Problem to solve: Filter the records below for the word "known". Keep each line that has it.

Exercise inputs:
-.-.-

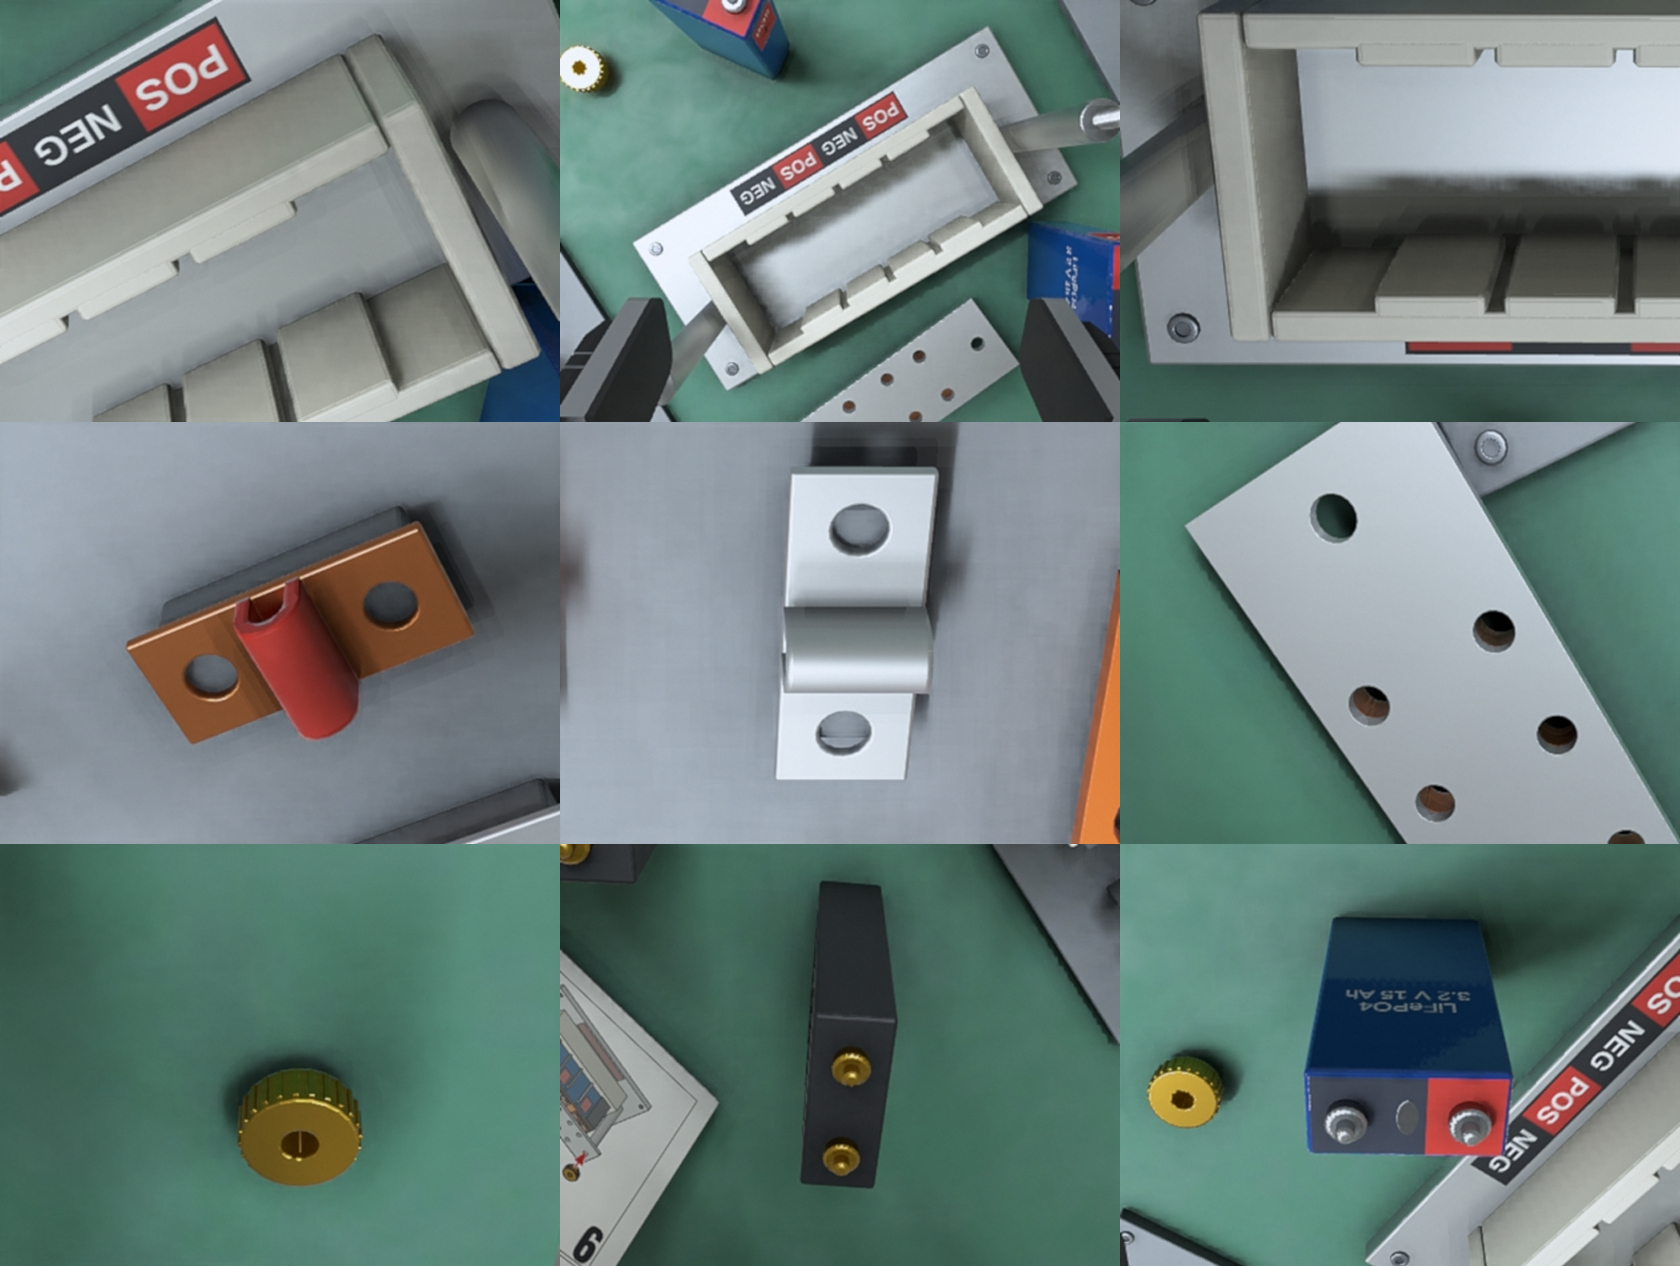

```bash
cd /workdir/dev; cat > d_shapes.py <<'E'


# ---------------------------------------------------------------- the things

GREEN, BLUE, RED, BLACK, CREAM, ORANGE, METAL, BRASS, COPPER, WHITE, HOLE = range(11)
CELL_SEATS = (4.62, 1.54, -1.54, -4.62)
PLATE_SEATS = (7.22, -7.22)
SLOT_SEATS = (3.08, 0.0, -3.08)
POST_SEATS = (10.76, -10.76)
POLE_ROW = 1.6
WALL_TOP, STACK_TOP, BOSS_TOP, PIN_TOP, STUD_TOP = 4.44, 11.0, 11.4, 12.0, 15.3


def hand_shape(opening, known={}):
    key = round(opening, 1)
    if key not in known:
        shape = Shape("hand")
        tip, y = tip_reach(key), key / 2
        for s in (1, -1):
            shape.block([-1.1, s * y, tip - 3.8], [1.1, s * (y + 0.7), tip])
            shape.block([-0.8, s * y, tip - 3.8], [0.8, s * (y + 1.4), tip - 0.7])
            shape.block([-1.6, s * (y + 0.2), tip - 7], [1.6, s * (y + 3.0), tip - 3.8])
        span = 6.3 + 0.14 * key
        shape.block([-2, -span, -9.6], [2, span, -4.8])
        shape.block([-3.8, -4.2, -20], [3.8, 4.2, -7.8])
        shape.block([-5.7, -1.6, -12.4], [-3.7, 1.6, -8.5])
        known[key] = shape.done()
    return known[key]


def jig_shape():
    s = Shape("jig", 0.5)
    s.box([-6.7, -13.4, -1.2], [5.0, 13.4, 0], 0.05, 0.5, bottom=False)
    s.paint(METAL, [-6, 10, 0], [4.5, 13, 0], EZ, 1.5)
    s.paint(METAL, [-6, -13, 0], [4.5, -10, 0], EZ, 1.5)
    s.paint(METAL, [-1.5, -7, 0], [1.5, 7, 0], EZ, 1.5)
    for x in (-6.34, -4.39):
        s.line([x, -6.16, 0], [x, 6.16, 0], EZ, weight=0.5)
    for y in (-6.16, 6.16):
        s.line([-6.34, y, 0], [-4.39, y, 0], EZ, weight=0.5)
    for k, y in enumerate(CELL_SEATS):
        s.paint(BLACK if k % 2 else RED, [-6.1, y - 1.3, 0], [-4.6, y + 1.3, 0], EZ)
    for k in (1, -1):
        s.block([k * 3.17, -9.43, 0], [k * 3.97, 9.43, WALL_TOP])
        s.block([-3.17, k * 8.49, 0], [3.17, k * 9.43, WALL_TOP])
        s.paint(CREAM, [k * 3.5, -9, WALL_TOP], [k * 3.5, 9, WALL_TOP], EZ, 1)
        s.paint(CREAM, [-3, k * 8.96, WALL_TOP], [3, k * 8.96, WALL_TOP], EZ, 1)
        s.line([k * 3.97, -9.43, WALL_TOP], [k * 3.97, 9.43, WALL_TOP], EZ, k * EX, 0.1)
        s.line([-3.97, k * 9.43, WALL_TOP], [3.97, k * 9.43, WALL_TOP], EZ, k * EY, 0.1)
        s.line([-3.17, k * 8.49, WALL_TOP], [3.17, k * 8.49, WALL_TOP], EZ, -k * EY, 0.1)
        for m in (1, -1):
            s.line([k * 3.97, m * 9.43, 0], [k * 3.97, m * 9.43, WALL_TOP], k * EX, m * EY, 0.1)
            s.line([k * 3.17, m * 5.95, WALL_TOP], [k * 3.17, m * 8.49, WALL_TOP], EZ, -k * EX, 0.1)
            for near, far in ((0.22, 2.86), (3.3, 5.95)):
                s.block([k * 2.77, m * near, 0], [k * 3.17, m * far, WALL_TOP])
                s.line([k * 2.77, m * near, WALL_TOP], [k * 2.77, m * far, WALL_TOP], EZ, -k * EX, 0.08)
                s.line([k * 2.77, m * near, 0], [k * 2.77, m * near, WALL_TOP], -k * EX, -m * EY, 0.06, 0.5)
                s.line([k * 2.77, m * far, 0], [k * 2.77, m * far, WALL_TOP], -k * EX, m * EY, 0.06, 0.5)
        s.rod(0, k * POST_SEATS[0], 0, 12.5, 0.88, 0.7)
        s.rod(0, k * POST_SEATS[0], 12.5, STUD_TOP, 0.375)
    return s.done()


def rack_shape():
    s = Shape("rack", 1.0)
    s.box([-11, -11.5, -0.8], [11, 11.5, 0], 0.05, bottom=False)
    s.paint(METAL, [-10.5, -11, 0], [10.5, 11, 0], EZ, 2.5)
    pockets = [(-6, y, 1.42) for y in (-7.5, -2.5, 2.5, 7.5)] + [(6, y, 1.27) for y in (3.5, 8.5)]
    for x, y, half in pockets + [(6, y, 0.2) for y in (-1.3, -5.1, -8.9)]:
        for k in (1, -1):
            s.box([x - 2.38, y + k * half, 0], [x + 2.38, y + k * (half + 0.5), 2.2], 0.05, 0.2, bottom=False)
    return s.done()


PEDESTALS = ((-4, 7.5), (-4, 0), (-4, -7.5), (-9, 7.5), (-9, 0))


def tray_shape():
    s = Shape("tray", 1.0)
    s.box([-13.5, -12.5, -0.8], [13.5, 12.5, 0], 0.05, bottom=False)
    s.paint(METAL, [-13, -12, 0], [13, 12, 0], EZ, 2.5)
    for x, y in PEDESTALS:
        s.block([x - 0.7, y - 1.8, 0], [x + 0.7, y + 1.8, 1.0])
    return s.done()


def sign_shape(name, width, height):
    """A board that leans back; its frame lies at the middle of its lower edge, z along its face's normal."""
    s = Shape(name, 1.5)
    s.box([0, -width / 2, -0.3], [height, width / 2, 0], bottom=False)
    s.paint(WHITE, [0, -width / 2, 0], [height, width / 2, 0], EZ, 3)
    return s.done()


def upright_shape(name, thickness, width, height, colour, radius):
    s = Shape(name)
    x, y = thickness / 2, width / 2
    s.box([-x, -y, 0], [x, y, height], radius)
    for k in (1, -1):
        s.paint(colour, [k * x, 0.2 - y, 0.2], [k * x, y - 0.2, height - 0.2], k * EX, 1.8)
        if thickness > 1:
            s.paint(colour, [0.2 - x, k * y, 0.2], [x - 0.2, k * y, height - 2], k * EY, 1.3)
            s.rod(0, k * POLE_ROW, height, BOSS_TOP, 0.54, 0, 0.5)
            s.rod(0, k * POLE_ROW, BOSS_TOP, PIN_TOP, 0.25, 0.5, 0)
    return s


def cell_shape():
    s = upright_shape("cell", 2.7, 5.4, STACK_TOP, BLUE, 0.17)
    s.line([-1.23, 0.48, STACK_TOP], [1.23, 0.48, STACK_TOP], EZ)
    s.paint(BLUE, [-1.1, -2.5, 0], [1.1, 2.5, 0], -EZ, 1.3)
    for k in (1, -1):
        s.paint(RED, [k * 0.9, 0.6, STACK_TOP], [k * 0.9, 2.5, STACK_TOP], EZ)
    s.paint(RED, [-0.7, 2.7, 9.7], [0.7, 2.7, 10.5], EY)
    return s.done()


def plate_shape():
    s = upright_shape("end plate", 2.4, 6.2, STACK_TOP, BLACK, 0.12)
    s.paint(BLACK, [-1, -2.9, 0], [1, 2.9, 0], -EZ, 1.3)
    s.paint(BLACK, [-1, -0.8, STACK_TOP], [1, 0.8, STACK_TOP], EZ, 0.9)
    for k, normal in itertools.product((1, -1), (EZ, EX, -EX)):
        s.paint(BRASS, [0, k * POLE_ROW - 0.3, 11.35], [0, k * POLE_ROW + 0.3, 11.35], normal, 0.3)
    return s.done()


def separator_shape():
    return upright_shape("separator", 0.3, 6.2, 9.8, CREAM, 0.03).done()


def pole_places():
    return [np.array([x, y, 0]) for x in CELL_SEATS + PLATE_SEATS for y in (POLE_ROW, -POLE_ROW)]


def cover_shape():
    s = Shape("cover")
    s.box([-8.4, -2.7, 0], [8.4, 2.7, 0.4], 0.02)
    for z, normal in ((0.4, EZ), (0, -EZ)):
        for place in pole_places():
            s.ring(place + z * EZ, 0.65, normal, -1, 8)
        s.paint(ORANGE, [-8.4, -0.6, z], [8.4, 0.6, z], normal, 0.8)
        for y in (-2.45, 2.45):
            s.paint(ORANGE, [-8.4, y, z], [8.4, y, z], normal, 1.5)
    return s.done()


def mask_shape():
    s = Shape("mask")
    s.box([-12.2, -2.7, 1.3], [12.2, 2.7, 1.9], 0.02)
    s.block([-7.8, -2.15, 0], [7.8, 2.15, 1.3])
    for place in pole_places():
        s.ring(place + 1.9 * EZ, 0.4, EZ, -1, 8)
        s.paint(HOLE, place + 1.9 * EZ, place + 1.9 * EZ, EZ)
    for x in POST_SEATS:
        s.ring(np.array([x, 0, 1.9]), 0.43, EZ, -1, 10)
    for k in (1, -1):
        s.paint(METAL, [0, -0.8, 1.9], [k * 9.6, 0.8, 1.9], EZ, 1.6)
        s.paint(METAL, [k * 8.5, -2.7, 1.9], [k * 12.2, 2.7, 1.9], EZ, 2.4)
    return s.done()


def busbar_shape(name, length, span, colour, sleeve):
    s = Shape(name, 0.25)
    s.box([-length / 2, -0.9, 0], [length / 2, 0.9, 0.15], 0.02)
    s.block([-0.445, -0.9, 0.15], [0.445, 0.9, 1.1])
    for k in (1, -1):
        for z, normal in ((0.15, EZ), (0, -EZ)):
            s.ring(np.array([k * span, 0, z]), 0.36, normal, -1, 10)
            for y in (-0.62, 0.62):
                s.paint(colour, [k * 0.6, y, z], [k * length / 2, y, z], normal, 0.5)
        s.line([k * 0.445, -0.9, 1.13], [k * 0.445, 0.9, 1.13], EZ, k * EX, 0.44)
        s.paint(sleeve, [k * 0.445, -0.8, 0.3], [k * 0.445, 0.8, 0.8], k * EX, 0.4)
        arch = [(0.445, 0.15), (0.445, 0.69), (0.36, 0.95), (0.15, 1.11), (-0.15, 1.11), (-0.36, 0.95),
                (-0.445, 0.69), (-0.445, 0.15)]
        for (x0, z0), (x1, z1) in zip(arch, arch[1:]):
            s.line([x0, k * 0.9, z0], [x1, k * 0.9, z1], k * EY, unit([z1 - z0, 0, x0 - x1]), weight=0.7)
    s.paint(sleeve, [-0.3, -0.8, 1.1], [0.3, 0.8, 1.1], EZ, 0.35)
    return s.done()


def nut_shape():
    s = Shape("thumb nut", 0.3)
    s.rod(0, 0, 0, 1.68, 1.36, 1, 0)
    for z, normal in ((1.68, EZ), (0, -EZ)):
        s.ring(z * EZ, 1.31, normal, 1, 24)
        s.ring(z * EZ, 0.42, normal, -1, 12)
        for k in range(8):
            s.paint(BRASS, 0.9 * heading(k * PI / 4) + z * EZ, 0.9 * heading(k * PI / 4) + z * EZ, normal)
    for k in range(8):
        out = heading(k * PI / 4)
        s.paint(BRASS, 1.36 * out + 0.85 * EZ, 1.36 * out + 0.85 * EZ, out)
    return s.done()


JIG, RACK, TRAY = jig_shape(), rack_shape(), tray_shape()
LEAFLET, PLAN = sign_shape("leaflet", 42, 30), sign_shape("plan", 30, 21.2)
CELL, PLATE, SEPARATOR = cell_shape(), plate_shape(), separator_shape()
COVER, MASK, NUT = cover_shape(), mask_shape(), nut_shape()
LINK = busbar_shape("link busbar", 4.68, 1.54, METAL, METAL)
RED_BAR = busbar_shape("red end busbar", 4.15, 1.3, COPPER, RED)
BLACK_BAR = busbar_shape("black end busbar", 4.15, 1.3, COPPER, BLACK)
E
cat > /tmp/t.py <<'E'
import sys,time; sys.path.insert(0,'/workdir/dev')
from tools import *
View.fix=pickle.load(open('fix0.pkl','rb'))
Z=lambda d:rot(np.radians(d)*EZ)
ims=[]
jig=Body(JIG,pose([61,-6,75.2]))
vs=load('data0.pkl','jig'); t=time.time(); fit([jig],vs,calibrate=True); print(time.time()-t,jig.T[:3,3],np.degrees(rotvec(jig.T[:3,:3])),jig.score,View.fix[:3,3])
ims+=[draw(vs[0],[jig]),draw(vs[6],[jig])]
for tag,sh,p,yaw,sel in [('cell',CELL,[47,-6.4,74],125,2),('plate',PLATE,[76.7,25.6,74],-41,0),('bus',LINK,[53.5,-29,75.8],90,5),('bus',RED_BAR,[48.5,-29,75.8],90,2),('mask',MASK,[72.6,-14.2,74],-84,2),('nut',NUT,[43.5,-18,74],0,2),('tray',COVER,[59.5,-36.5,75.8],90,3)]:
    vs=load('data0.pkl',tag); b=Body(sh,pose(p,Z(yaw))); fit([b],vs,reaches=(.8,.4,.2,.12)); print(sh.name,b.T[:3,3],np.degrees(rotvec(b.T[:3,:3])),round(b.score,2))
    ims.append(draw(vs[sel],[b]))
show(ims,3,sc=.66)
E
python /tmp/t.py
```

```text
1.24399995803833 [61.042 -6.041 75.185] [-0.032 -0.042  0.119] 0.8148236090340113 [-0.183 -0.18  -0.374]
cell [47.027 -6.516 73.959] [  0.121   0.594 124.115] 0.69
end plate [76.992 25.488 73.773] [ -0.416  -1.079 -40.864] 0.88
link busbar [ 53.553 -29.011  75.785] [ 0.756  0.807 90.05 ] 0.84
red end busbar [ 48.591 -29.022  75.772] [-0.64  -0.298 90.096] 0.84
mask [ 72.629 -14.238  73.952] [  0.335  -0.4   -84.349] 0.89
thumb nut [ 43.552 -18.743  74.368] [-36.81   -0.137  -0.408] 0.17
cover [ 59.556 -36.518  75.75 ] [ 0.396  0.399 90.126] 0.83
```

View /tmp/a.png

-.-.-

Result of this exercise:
def hand_shape(opening, known={}):
    if key not in known:
        known[key] = shape.done()
    return known[key]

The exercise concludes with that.